Today’s world is not the world of Keynes. In Keynes’ world, through FDR’s New Deal, money was placed directly into the hands of private sector unemployed citizens as they built long lasting assets. This lifted aggregate demand.
Somehow Bernanke’s expressed plan has electronic money floating around (much of it throughout the world) in hot hands of the TBTF and New York hedge funds. Bumping up asset prices does not, in and of itself, generate National Income.
Without lifting National Income (and the accompanying creation of American Private Sector, taxpaying Middle Class jobs) Bernanke fails.
In contrast to Bernanke’s notion of Deflation from his speech in 2002 quoted above, I want to share this take on Deflation from Jim Grant’s speech “Piece of my mind” at the New York Federal Reserve on 23 March, 2012:
For reasons you (Chairman Bernanke) never exactly spell out, you pledge to resist “deflation.” You won’t put up with it, you keep on saying—something about Japan’s lost decade or the Great Depression. But you never say what deflation really is. Let me attempt a definition. Deflation is a derangement of debt, a symptom of which is falling prices. In a credit crisis, when inventories become unfinanceable, merchandise is thrown on the market and prices fall. That’s deflation.

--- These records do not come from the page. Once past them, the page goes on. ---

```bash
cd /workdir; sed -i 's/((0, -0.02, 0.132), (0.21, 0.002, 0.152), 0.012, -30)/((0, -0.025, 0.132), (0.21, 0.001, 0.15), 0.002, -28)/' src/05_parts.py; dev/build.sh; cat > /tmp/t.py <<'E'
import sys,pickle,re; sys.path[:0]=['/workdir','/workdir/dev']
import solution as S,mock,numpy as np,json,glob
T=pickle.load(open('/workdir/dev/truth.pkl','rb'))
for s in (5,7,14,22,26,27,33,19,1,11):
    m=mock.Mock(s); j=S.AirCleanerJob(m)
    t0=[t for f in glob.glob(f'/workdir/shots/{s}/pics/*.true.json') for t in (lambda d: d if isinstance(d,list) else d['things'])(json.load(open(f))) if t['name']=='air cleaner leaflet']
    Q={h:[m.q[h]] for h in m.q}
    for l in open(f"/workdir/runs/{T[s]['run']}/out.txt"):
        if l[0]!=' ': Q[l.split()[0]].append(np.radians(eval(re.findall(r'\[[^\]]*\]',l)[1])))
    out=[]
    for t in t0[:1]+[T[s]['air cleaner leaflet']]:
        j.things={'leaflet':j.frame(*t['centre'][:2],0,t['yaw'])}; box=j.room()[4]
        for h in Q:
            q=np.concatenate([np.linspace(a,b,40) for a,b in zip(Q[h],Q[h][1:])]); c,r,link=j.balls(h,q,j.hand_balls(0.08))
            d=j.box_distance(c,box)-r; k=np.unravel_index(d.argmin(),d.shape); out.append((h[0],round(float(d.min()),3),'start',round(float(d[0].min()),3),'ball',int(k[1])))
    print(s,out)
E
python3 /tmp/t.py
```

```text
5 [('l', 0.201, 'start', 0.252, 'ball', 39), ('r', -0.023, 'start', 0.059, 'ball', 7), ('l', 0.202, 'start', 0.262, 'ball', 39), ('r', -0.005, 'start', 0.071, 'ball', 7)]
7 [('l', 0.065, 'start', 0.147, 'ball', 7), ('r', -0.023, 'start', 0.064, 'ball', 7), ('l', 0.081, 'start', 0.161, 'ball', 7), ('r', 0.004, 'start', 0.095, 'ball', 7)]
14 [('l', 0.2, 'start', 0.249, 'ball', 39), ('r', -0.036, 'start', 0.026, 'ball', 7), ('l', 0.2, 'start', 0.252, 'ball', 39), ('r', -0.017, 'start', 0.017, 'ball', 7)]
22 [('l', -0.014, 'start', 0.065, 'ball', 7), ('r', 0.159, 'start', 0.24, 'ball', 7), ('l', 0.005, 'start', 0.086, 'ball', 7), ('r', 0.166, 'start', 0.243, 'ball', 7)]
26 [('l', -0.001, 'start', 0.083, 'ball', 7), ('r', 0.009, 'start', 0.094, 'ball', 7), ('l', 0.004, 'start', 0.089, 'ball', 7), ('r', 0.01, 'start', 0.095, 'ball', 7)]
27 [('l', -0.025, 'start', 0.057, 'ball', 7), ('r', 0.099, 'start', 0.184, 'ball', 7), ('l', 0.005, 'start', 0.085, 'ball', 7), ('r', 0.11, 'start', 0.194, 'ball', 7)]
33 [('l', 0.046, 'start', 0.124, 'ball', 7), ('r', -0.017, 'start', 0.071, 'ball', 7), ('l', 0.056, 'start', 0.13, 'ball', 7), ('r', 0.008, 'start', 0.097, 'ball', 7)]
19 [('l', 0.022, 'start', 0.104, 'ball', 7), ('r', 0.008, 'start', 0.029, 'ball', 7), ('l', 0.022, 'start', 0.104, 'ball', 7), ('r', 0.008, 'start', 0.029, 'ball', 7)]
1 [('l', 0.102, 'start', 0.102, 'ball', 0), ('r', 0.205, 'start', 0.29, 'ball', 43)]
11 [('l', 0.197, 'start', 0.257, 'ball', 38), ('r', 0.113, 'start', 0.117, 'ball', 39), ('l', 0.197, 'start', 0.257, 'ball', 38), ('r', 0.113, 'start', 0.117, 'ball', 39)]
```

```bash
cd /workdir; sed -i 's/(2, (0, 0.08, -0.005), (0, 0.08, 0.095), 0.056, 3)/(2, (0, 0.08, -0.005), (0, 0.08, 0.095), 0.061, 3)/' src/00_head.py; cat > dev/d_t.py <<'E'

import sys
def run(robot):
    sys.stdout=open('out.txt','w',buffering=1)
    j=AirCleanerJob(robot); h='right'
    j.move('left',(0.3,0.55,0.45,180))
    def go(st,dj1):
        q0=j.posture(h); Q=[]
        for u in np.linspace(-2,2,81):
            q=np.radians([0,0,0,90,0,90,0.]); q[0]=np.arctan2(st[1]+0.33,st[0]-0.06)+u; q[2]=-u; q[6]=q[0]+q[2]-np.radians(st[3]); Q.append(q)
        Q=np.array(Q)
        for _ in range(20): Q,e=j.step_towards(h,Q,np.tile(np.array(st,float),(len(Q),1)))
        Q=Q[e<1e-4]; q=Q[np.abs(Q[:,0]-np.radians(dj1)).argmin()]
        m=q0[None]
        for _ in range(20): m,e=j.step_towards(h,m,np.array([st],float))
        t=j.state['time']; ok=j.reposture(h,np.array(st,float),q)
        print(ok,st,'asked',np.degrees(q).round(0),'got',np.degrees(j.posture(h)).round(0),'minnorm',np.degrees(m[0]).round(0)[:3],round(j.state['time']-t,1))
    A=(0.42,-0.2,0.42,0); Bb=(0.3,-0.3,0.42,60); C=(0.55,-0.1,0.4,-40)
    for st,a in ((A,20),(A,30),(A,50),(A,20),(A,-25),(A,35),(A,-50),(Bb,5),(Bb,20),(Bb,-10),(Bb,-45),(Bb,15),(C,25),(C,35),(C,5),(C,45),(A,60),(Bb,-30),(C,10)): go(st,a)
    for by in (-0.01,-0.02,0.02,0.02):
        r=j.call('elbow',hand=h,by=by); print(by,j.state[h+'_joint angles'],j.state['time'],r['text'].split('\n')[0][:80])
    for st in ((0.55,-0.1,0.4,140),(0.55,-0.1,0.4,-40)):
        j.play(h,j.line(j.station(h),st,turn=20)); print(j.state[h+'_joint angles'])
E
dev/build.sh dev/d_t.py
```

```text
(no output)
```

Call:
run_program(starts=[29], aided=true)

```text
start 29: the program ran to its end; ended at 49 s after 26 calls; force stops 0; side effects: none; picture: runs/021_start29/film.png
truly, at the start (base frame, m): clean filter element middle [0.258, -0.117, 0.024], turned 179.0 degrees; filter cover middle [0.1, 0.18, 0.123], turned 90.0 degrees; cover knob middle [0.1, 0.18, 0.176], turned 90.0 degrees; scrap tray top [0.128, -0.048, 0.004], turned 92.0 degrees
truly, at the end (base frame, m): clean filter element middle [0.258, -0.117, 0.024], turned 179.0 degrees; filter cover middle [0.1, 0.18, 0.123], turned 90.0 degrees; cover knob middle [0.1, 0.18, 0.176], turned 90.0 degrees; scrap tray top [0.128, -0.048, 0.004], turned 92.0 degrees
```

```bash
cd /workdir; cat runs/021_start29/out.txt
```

What deflation is not is a drop in prices caused by a technology-enhanced decline in the costs of production. That’s called progress. Between 1875 and 1896, according to Milton Friedman and Anna Schwartz, the American price level subsided at the average rate of 1.7% a year. And why not? As technology was advancing, costs were tumbling. Long before Joseph Schumpeter coined the phrase “creative destruction,” the American economist David A. Wells, writing in 1889, was explaining the consequences of disruptive innovation.
“In the last analysis,” Wells proposes, “it will appear that there is no such thing as fixed capital; there is nothing useful that is very old except the precious metals, and life consists in the conversion of forces. The only capital which is of permanent value is immaterial—the experience of generations and the development of science.”
Much the same sentiments, and much the same circumstances, apply today, but with a difference. Digital technology and a globalized labor force have brought down production costs. But, the central bankers declare, prices must not fall. On the contrary, they must rise by 2% a year. To engineer this up-creep, the Bernankes, the Kings, the Draghis—and yes, sadly, even the Dudleys—of the world monetize assets and push down interest rates. They do this to conquer deflation.